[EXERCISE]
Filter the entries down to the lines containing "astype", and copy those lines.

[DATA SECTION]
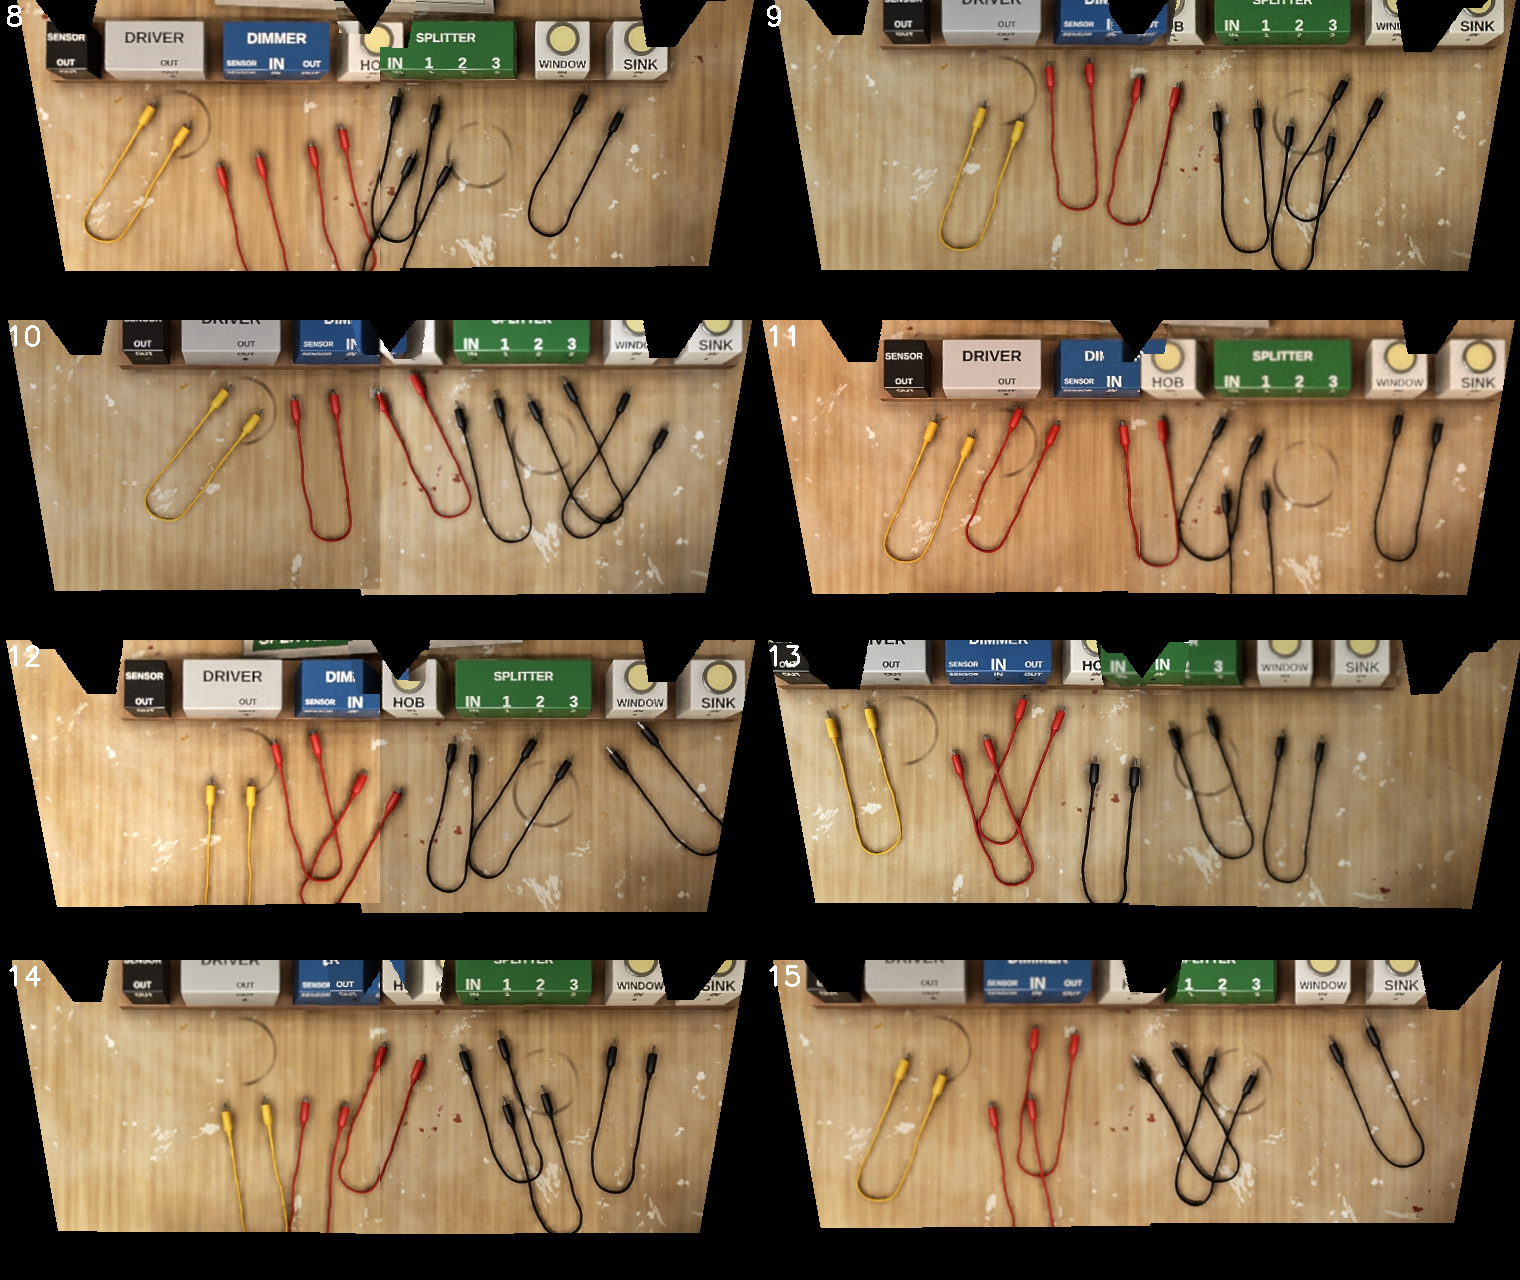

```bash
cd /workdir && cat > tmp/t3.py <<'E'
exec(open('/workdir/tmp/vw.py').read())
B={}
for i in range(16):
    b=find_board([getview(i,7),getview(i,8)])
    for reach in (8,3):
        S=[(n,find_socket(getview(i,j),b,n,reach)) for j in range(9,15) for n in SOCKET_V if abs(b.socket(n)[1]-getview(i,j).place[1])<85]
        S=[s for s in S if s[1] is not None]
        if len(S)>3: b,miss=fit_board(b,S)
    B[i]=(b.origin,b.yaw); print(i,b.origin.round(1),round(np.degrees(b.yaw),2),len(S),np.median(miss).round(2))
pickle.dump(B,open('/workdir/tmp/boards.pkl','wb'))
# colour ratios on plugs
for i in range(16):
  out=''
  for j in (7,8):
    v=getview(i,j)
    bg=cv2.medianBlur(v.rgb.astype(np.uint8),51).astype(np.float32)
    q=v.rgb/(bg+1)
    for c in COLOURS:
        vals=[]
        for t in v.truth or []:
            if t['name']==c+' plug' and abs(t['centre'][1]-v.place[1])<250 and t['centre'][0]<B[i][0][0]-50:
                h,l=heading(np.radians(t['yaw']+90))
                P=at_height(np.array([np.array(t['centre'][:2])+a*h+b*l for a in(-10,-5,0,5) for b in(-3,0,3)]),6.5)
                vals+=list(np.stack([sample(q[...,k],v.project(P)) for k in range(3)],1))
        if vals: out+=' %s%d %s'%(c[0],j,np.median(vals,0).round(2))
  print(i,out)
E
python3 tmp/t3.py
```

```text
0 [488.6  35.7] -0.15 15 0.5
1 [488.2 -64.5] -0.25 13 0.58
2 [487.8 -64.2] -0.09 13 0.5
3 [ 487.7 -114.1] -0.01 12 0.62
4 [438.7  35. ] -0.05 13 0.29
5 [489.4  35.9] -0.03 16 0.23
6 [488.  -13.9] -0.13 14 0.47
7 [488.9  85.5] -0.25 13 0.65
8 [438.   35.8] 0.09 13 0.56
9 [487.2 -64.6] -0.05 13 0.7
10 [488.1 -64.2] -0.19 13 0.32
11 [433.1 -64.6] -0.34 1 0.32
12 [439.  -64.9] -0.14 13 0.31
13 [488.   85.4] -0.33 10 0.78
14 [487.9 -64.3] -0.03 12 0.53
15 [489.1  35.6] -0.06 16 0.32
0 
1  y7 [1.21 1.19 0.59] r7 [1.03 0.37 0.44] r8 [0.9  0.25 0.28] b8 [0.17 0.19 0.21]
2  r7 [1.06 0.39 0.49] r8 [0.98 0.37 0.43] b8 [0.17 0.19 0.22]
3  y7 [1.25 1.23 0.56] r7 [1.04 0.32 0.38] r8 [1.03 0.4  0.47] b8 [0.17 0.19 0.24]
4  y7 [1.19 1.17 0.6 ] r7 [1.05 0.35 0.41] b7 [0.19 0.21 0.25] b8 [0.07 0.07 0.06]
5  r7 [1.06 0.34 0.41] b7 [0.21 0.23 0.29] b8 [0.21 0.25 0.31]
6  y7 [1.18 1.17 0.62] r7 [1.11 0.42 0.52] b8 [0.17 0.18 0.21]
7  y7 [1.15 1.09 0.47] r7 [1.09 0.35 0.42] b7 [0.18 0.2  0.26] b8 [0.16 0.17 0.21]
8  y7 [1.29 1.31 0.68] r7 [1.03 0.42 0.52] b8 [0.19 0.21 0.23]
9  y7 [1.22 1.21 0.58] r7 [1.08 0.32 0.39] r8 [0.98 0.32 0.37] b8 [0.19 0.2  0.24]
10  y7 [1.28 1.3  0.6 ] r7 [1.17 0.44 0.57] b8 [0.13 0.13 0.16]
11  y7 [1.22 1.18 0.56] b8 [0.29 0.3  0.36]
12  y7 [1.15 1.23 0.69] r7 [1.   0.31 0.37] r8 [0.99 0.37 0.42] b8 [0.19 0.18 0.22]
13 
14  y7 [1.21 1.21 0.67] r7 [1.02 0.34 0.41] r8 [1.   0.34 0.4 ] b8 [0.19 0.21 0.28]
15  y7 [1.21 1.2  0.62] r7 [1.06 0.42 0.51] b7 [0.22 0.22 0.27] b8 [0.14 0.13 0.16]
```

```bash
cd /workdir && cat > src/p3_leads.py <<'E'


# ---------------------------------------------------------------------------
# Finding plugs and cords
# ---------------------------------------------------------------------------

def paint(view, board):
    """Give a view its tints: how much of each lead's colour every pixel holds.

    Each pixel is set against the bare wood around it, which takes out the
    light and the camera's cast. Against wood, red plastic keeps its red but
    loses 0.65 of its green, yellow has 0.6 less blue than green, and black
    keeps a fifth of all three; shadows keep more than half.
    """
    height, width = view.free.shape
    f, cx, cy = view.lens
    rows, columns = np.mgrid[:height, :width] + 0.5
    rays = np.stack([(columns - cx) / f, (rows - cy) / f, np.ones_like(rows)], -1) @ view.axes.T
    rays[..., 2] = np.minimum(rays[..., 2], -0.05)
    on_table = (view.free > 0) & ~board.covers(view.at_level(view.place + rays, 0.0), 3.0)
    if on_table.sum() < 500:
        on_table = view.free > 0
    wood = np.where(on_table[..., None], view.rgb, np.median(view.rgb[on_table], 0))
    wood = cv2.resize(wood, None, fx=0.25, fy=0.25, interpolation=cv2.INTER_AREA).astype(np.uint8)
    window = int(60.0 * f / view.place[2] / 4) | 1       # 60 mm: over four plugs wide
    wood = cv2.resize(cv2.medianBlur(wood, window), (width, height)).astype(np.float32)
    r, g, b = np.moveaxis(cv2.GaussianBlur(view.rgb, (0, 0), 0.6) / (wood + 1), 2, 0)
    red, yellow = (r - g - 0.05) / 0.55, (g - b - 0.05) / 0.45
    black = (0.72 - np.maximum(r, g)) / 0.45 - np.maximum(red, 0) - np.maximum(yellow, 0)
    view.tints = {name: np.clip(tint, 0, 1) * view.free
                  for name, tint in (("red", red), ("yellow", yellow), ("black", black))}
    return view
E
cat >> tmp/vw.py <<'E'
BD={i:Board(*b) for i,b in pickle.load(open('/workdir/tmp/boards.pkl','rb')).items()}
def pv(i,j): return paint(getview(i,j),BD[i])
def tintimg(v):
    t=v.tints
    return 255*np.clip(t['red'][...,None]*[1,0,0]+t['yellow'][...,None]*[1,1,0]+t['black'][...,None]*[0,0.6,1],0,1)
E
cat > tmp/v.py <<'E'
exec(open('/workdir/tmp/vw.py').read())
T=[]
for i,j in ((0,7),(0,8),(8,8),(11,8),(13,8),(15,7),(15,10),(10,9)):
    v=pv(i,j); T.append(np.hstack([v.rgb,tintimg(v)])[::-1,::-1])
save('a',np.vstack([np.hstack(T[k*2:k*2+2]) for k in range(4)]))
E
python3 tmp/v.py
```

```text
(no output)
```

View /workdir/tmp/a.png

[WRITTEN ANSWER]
    bg=cv2.medianBlur(v.rgb.astype(np.uint8),51).astype(np.float32)
    wood = cv2.resize(wood, None, fx=0.25, fy=0.25, interpolation=cv2.INTER_AREA).astype(np.uint8)
    wood = cv2.resize(cv2.medianBlur(wood, window), (width, height)).astype(np.float32)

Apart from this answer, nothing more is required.